By on December 13, 2016 in Labor & Employment with 0 Comments

On December 1, 2016, the New Jersey Commissioner of Education (“Commissioner”) upheld an Administrative Law Judge’s determination to invalidate a non-renewal provision contained in a Superintendent’s contract. In Richardson v. Gangadin and Jersey City Education Association v. Jersey City Board of Education, the Commissioner found that a board of education and a Superintendent may not alter the statutory requirements governing the renewal of a Superintendent’s contract.

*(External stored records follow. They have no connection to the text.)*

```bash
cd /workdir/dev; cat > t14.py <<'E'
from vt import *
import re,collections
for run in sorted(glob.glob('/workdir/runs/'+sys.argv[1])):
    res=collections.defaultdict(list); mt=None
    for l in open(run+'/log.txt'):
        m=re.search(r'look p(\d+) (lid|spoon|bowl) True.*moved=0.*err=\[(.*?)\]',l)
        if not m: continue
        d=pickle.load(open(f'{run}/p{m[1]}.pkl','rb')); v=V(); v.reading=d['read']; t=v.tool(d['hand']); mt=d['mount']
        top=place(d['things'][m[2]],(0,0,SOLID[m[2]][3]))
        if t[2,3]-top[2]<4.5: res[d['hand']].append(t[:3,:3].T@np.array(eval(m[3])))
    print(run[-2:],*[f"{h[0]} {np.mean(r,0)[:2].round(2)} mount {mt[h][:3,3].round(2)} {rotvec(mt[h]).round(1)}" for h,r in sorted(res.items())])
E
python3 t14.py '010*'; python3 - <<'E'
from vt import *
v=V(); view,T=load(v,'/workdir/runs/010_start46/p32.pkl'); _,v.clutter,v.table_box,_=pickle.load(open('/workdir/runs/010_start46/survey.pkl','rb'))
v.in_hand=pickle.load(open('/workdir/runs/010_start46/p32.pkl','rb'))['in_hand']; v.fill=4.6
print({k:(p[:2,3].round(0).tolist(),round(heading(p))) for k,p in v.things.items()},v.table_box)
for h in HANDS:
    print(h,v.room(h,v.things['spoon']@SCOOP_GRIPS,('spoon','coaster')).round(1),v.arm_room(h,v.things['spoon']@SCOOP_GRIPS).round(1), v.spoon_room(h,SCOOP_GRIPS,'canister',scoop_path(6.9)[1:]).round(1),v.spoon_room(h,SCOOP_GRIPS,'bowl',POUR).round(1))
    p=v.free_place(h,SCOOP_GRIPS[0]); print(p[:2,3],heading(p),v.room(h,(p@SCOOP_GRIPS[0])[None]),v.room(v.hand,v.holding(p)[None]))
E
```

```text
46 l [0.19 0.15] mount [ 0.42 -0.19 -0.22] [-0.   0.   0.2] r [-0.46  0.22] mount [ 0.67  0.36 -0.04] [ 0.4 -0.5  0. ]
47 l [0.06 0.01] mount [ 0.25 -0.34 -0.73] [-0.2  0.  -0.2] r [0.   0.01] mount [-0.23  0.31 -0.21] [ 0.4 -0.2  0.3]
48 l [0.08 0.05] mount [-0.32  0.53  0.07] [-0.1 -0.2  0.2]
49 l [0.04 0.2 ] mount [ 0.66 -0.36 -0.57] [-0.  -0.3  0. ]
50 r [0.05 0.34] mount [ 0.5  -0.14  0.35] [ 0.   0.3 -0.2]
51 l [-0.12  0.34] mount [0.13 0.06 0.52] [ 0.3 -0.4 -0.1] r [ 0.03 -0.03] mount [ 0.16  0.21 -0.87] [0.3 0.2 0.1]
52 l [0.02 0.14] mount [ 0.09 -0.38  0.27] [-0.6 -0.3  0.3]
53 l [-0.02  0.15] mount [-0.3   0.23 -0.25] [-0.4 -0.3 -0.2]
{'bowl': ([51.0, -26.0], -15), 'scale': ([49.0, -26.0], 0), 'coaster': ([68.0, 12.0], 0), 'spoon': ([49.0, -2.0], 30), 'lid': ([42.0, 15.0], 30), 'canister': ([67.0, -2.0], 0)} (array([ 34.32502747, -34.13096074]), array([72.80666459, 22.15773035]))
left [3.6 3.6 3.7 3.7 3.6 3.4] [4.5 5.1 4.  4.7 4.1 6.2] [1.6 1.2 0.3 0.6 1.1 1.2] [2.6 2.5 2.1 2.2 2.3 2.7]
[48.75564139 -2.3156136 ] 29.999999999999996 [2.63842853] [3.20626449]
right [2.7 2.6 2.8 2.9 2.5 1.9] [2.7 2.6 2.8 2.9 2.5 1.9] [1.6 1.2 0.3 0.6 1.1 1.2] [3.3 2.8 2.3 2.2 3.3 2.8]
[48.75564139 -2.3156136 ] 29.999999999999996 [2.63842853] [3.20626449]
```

N.J.S.A. 18A:17-20.1 provides, in part, that a Superintendent will be automatically reappointed or renewed unless the board of education affirmatively provides timely notice.  Such notice must be 30 days for each year in the term of the current contract. The Jersey City Board of Education (“Board”) and the Superintendent entered into a contract that expired on June 30, 2016. Pursuant to N.J.S.A. 18A:17-20.1, the Board was required to provide notice to the Superintendent regarding reappointment by March 2, 2016.

However, the contract between the Board and Superintendent contained a provision requiring the Board to provide notice of renewal or nonrenewal to the Superintendent by December 31, 2015. The contract further stated that the Board’s failure to provide notice by December 31, 2015 means that the Board is not offering renewal of the contract.  The Board did not vote on the Superintendent’s contract on or before March 2, 2016.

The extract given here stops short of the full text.